La Périostite Tibiale

La Périostite Tibiale

La périostite

Une périostite, de quoi s’agit-il ? Les os sont recouverts d’une membrane richement innervée et vascularisée, appelée périoste, sur laquelle viennent s’insérer ligaments et tendons ; la périostite est l’inflammation de cette membrane.

 

La « périostite tibiale » relève de phénomènes de souffrance du périoste et des structures aponévrotiques qui s'insèrent sur le tibia ; qui peuvent avoir comme origine un choc direct sur la diaphyse tibiale ou une répétition de microtraumatismes entraînant une fragilisation des aponévroses musculaires sur leurs insertions tibiales, créée par une mauvaise diffusion des nombreuses ondes de choc générées à chaque foulée.

 

Cette pathologie est l’une des étiologies les plus courantes des douleurs aux jambes chez les sportifs, notamment les coureurs, les volleyeurs, les basketteurs, et les danseurs.

Examen clinique

À l’examen clinique, le praticien est face à un patient qui se plaint de douleurs mécaniques, à la course ou au moment des sauts, le plus souvent au niveau du rebord interne du tiers médian du tibia et sur quelques centimètres (contrairement à la fracture de fatigue, beaucoup plus localisée au niveau du tibia) ; jusqu’à l’apparition de douleurs qui peuvent survenir même pendant la marche et au repos, selon le stade de l’inflammation.

Une radiographie ou une scintigraphie osseuse pourront éventuellement être réalisées, pour différencier de la fracture de fatigue.

 

Facteurs favorisant la périostite tibiale

 - Un mauvais matériel : une chaussure non adaptée au pied du sportif, ainsi qu’une pratique sur des surfaces de terrains durs augmente les risques de périostite.


 - La qualité de la foulée.

 - Une mauvaise hydratation.

 - Une insuffisance du retour veineux : une circulation veineuse défaillante est un facteur pouvant favoriser l’apparition d’une périostite. Dans ce cas, on peut conseiller au patient le port de chaussettes ou manchons de compression pour la pratique sportive.

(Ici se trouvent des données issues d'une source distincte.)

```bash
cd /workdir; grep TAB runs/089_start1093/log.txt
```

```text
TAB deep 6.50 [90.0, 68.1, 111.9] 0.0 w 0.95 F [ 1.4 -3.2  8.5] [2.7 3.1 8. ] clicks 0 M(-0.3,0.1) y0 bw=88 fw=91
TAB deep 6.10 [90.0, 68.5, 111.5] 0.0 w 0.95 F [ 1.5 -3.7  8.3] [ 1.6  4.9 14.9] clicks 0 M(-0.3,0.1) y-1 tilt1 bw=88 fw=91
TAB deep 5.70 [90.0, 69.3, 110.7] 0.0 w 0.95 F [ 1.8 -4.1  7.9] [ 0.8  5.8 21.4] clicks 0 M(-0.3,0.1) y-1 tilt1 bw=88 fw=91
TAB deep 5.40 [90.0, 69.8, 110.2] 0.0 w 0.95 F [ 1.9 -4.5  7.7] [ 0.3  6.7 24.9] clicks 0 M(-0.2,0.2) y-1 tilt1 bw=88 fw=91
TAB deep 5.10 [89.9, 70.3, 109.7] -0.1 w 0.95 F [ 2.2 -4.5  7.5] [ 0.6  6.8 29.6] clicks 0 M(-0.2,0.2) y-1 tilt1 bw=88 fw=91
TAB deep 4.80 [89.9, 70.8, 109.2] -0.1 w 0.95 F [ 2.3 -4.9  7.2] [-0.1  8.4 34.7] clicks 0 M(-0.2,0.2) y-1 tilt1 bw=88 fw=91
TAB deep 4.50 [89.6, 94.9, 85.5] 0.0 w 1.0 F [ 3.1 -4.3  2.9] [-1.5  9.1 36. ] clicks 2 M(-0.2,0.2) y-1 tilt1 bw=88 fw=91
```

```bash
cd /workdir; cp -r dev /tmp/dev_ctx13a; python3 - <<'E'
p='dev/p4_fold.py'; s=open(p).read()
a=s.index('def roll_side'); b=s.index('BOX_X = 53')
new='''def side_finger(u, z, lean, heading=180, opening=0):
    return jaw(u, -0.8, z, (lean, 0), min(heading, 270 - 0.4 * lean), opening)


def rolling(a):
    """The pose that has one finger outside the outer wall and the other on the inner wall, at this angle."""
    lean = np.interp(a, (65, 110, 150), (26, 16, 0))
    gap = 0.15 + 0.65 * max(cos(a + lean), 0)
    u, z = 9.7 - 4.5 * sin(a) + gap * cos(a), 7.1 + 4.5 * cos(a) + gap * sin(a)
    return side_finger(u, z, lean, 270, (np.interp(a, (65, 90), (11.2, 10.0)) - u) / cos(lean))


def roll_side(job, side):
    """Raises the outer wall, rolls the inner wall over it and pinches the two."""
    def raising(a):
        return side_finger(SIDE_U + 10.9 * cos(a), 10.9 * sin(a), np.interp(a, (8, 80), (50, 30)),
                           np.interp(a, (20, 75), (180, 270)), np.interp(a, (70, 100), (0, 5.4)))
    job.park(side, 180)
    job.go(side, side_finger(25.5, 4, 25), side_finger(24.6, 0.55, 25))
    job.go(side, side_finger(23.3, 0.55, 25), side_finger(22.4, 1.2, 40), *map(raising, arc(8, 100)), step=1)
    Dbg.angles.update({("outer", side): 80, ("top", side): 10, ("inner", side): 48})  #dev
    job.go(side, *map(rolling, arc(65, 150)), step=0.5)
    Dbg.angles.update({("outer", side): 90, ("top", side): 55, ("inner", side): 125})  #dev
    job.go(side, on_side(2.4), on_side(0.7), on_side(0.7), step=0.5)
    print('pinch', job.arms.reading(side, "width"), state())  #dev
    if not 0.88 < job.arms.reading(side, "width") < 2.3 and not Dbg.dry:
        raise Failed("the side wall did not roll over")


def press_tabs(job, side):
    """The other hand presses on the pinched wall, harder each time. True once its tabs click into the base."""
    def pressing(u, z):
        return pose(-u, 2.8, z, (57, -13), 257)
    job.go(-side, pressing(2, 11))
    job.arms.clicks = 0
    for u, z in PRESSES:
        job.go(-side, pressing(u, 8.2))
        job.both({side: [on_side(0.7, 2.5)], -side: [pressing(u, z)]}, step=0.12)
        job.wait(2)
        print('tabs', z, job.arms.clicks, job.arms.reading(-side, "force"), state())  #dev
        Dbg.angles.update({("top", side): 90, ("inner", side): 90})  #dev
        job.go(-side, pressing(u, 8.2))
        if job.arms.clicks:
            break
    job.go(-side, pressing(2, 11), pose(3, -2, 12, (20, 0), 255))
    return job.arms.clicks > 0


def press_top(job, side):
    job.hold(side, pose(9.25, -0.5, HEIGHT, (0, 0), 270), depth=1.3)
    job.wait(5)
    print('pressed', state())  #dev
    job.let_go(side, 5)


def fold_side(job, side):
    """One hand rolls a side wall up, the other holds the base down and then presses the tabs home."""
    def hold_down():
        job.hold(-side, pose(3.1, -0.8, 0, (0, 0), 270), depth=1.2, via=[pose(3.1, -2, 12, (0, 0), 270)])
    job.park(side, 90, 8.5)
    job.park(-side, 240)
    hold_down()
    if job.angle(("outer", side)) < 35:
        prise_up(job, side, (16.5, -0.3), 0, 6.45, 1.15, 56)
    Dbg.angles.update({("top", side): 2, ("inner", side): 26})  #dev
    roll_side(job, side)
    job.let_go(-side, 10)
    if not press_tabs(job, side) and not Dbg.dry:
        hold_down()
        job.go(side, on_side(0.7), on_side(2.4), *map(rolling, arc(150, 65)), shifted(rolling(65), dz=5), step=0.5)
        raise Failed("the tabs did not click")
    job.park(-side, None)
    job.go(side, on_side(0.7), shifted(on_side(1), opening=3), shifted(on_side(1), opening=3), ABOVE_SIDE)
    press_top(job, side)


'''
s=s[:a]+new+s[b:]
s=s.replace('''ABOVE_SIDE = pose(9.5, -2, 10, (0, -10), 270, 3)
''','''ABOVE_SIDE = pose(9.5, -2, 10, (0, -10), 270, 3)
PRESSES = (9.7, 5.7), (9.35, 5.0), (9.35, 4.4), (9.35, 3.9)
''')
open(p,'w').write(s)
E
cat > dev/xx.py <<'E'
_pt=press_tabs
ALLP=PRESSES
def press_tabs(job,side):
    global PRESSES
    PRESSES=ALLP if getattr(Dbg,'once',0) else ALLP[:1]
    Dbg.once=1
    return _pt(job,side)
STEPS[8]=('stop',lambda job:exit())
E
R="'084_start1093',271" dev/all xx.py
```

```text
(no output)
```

 - Un sommeil de mauvaise qualité.

 - Un surpoids.

 - Une infection à distance.

 

Prise en charge kinésithérapique

La durée de récupération peut se situer entre 3 et 6 semaines, selon le niveau d’atteinte.

 

Les deux premières semaines

 - Repos : arrêt de l’activité sportive.onde de choc


 - Electrothérapie : utilisation notamment du Gate control, dans un but antalgique.

 - Ondes de choc : elles permettent une action défibrosante des tissus et une hypervascularisation ; qui vont favoriser une augmentation du métabolisme local, pour une meilleure cicatrisation.

 - Cryothérapie locale à visée anti-inflammatoire et antalgique d’environ 20 à 30 minutes.

 - Massage transverse profond (MTP) de Cyriax.

 - Massage profond avec une crème de massage neutre des différentes loges musculaires contracturées en fonction du siège de la périostite.

 - K-Taping® afin de soulager les tractions musculaires exercées sur le périoste.

 - Étirements passifs doux des muscles hypertoniques.

À partir de la troisième semaine

 

On rajoutera au travail précédent :

 - Renforcement progressif des muscles hypotoniques.

 - Etirements en charge par exemple en posture de chevalier servant.

 

étirements

 

De la quatrième à la sixième semaine

 

 - Travail proprioceptif : travail des appuis antérieurs sur différents types de plans.

 - Sous réserve de la disparition des douleurs à la marche, on introduit la course sur trampoline, le footing sur sol mou, les sauts à pieds joints, la corde à sauter… jusqu’à la reprise d’une activité sportive sans douleur.

Conclusion

En dehors de cette prise en charge kinésithérapique, il sera très important d’accompagner le patient sportif de manière globale :

 - L’orienter vers un podologue (qui envisagera une correction avec des semelles absorbantes, ou des talonnettes de silicone…).

 - Le conseiller concernant son programme de reprise d’entraînement (de préférence sur un sol plutôt souple).

 - Lui rappeler les bonnes règles d’hygiène de vie au niveau nutritionnel, au niveau hydratation, et qualité de sommeil.


 - Le sensibiliser sur l’importance d’un bon échauffement avant l’effort et d’une bonne séance d’étirements après l’effort.